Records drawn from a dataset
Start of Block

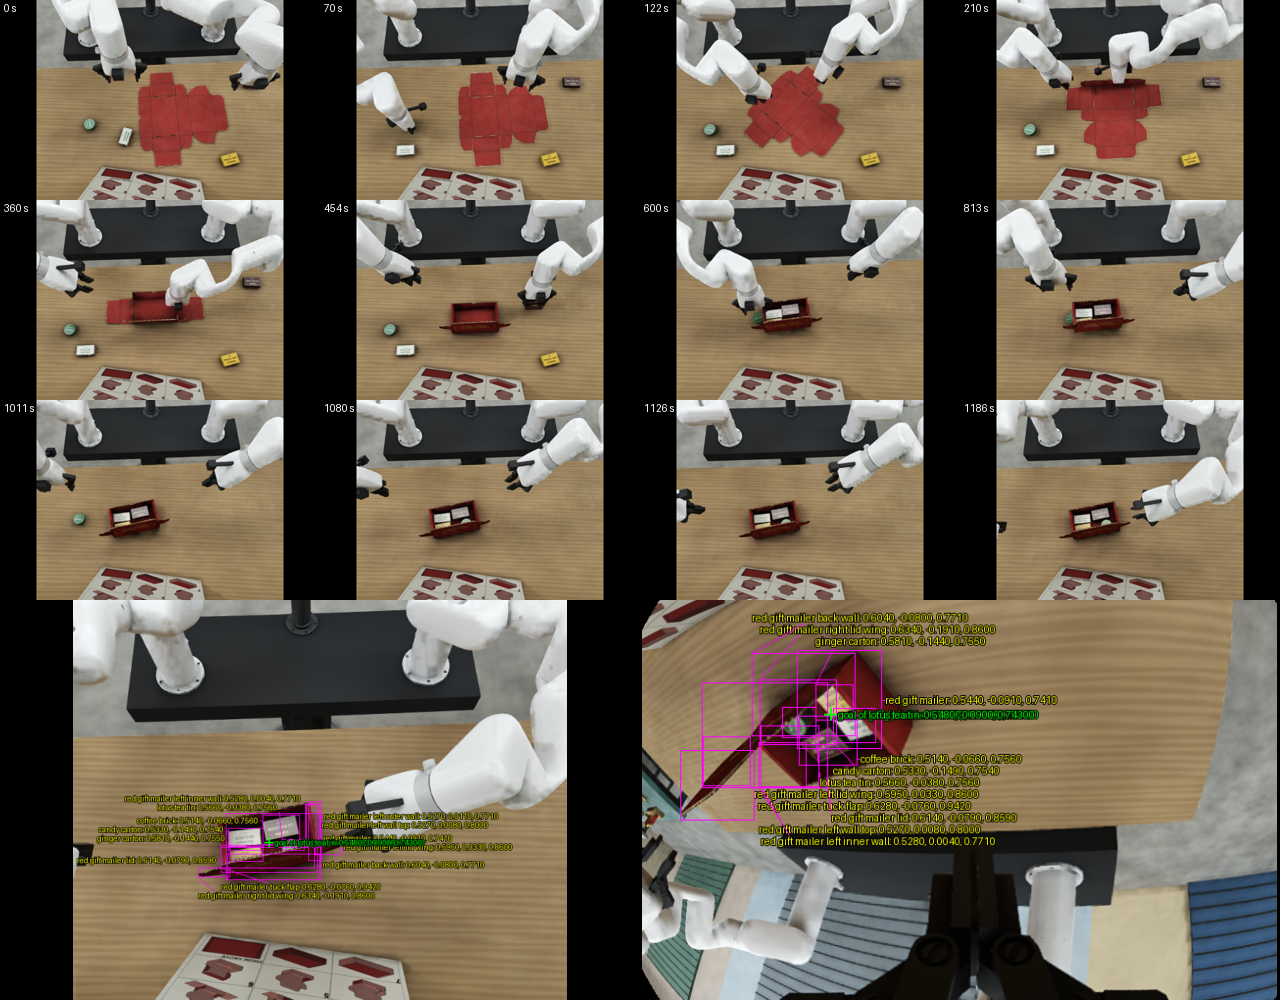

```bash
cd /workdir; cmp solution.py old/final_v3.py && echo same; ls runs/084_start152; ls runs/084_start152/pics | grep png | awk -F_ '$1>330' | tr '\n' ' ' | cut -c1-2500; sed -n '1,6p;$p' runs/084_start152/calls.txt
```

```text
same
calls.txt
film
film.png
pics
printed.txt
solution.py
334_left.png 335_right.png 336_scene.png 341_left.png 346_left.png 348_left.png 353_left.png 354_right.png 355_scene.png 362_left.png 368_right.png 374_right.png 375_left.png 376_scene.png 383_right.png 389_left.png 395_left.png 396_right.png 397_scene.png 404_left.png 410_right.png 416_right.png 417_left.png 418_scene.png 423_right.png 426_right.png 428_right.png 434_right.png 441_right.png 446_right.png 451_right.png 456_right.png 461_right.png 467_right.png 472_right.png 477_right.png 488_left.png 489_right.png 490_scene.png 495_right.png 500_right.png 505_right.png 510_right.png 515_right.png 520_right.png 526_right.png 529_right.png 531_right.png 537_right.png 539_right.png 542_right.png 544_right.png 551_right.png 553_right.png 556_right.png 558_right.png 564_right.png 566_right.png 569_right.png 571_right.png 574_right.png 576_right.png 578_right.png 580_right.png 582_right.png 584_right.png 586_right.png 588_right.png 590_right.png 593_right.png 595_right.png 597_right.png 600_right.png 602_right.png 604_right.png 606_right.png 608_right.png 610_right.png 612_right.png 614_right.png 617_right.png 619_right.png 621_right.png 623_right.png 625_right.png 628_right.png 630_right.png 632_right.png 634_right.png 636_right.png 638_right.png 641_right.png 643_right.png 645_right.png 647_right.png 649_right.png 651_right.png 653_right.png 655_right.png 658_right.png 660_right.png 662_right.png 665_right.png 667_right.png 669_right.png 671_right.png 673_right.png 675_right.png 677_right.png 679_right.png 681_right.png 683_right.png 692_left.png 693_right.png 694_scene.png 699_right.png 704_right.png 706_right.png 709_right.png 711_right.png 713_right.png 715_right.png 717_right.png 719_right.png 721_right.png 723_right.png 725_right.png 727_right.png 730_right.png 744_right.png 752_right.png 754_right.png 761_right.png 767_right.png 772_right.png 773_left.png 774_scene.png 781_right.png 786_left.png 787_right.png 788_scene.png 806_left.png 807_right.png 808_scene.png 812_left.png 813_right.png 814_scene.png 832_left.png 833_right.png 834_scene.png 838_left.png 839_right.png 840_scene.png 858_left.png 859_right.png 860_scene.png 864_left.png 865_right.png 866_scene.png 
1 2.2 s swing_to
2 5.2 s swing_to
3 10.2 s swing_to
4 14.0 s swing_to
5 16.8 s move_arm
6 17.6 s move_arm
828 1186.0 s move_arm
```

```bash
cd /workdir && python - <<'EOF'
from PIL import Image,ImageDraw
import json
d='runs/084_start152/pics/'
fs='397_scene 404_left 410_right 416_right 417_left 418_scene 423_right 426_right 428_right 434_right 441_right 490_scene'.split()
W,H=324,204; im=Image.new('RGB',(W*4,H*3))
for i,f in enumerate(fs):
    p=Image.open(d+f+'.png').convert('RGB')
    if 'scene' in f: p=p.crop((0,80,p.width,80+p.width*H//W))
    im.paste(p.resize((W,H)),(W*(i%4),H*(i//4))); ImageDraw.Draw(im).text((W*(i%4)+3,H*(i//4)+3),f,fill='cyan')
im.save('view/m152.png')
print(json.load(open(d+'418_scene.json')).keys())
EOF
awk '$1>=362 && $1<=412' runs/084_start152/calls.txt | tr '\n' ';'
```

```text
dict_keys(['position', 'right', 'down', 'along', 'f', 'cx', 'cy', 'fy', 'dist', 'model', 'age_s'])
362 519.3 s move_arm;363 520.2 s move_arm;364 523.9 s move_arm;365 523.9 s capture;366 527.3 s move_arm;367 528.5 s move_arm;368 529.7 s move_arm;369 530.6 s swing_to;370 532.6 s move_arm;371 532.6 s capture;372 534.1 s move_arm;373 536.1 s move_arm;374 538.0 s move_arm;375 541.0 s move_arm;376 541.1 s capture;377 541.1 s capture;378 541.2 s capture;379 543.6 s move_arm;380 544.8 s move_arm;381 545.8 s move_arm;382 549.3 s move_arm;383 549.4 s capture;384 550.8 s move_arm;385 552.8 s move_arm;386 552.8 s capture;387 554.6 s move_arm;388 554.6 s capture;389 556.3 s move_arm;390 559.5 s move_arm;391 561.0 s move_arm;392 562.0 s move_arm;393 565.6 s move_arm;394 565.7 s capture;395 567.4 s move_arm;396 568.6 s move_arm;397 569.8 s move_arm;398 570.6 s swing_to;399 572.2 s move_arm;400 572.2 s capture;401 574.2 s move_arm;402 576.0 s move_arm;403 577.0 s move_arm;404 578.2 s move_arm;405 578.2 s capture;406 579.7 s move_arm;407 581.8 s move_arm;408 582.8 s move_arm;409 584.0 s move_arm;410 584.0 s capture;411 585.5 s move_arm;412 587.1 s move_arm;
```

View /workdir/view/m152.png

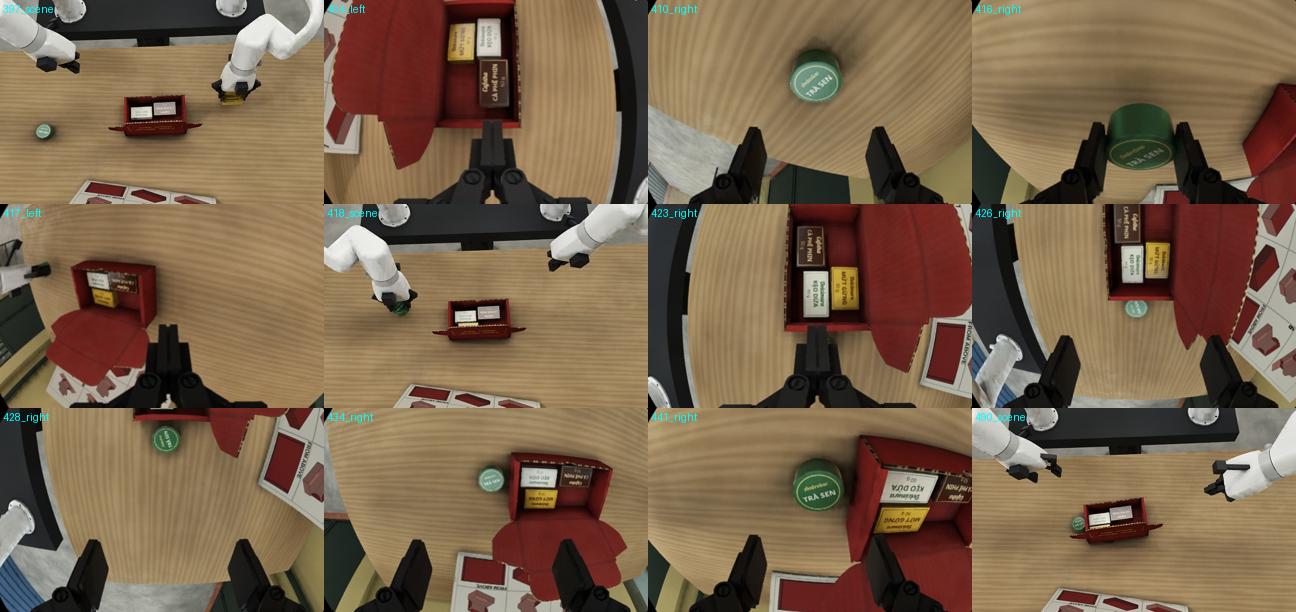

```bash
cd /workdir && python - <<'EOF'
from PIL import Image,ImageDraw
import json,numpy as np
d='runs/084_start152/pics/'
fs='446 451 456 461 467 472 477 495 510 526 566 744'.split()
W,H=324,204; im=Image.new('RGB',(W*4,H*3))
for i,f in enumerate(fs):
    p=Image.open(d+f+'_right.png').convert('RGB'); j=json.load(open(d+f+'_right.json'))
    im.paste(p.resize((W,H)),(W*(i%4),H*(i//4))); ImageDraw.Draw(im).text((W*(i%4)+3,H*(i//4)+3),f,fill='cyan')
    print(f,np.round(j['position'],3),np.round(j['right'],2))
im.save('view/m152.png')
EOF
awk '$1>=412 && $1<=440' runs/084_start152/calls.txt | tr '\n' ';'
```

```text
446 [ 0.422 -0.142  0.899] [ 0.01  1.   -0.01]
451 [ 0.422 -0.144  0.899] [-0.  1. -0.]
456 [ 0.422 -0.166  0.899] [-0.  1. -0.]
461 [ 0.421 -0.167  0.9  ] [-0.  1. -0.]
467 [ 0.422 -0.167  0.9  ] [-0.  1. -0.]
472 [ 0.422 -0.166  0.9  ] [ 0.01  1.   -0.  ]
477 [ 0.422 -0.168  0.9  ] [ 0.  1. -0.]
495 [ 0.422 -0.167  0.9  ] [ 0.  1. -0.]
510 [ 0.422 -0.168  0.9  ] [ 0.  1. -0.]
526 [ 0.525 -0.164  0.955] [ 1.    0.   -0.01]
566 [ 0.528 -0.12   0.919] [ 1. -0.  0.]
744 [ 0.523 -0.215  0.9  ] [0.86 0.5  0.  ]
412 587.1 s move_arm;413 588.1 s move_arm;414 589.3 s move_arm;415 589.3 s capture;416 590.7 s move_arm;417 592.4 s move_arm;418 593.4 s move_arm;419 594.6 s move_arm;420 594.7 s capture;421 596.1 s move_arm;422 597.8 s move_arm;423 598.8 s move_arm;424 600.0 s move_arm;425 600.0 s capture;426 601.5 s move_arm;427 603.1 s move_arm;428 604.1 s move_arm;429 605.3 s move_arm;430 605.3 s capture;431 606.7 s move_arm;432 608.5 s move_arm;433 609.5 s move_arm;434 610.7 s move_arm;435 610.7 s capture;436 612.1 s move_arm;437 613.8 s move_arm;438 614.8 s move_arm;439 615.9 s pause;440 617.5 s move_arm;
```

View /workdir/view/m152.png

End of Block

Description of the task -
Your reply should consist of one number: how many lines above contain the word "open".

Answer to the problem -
3